A beast looked up from its messing, hissing a spittle of human meat from its mouth. Abandoning the surgeon’s corpse, the runty beast began to creep menacingly towards Gaele. Raising Henry again, he fired into it, momentarily slowing the fiend down. It was then he realised with horror that he needed to reload.

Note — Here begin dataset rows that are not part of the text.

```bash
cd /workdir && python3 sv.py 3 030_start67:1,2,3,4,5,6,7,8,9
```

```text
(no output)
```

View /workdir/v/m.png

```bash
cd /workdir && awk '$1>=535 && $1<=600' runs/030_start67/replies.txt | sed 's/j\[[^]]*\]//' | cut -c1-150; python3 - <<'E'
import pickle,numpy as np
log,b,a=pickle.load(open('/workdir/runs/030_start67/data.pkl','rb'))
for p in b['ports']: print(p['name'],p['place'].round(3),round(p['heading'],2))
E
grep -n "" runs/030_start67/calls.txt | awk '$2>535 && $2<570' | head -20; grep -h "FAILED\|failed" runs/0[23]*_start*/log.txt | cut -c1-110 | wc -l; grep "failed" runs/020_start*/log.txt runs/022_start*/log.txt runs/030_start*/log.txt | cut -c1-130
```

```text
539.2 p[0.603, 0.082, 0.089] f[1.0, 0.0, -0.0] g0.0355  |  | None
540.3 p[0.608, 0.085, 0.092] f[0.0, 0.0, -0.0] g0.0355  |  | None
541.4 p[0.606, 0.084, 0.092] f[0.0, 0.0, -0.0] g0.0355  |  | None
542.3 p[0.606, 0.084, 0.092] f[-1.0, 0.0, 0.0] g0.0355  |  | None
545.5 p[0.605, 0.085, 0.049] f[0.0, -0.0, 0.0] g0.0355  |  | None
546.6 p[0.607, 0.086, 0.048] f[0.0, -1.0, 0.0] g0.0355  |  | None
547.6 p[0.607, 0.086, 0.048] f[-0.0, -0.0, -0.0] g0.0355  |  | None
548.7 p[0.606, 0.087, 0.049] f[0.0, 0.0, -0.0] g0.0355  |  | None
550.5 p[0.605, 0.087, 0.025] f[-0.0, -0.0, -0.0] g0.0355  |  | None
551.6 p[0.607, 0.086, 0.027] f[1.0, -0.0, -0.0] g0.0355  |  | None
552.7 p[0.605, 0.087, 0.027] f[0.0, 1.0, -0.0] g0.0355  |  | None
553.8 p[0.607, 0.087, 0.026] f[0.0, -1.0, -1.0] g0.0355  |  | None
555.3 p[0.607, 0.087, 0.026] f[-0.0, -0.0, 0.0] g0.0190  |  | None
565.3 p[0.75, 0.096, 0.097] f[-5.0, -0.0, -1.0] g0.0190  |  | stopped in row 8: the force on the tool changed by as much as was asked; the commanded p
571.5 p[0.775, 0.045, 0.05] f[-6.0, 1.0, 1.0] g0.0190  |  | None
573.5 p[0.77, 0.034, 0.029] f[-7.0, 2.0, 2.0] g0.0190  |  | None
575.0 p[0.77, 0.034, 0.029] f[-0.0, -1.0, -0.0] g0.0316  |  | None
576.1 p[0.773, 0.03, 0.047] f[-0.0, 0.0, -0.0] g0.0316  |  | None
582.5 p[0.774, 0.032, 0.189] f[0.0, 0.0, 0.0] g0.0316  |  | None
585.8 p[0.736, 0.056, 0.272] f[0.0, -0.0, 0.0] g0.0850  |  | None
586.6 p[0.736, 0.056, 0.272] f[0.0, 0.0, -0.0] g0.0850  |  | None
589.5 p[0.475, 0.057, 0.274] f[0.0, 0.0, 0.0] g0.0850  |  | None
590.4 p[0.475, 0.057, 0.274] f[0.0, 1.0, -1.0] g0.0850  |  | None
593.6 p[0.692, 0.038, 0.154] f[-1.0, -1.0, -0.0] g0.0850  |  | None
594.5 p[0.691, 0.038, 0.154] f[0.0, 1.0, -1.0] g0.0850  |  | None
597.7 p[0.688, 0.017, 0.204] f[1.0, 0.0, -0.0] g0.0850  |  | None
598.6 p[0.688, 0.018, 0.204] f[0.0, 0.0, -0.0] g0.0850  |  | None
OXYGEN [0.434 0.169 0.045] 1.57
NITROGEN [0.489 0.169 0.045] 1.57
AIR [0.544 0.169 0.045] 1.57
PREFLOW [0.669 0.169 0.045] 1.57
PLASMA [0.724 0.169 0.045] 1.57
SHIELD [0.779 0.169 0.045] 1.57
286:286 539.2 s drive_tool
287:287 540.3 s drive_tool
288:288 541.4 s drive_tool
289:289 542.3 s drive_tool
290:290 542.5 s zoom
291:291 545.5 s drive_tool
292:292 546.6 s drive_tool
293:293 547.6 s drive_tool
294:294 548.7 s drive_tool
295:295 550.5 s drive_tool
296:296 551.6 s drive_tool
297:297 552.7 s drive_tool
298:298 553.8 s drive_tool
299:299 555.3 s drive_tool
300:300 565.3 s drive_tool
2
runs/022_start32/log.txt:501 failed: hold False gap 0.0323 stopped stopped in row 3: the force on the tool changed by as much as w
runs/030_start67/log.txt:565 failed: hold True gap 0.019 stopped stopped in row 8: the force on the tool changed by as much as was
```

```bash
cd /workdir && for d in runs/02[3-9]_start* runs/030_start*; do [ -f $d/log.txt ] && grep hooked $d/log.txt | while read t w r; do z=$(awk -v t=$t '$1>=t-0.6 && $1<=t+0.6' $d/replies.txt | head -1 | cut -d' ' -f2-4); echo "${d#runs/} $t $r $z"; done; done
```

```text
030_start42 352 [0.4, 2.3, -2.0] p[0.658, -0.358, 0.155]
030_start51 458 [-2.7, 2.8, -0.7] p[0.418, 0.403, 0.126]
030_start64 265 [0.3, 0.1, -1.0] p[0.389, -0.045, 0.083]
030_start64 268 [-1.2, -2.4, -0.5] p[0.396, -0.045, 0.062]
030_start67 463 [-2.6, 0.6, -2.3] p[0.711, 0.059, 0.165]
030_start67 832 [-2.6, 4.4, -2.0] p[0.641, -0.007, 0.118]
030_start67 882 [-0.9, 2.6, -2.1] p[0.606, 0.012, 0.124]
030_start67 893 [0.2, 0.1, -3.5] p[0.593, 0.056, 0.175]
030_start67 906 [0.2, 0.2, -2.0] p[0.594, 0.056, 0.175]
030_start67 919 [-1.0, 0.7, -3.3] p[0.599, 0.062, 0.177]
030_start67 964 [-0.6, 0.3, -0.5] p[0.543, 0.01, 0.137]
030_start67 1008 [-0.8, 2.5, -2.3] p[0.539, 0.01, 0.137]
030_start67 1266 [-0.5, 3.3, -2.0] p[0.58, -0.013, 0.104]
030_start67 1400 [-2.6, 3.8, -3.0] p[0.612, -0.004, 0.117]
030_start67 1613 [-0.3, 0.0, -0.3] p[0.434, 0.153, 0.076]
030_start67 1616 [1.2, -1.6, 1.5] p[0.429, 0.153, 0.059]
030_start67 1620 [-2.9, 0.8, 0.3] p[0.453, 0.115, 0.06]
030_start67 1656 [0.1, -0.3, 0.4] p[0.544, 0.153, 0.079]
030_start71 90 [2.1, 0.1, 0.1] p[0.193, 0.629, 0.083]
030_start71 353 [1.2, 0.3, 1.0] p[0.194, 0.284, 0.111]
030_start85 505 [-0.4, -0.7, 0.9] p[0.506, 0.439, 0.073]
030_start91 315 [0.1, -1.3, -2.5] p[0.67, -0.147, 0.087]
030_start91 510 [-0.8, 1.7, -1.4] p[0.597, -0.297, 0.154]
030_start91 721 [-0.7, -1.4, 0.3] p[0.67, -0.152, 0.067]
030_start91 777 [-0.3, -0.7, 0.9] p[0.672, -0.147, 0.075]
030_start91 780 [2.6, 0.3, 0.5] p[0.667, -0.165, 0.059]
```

The beast rushed him, wings buffeting the rain as it negotiated the confines of the deck, long, bloodstained talons steadying it on the riverboat’s railings. It was naked save for the remnants of a pagne loincloth. Gaele was struck with a shocking realisation: the fiends were once human.
Scurrying behind the steamer’s funnel, the Belgian made for his berth. Throwing back the door, he took hold of a pair of leather bandoliers containing his extra cartridges and pulled them over his head. Quickly, he chambered fifteen .44 rounds into his repeater. As he grasped the belt containing his holstered Colt revolvers, he heard a ruckus coming from the berth opposite.
Major Balthasar Hadley’s quarters. ‘Buster? Is it you there?’
No sooner had he buckled the pistol belt about his waist than a powerful crash caused the wall dividing the berths to tremble, followed by a shuddering shriek like nothing he’d heard before.
As he was about to leave his berth, gun freshly loaded, the drifting steamer came to a jarring halt, the room pitching to starboard. Struggling through the doorway, he stumbled along the deck. Unmanned, the steamer had been drawn out into unprotected waters by the circular eddies boiling up from the cataracts that prevented further navigation upriver. Gaele gritted his teeth as Margoux was sucked towards the swirling cauldron. He had moments to make another decision: attempt to reach the pilothouse and increase steam in the hope of keeping the riverboat from being torn apart in the cataracts, or abandon ship altogether. The latter would spell certain death for anyone remaining on board. His only real option was to try saving her.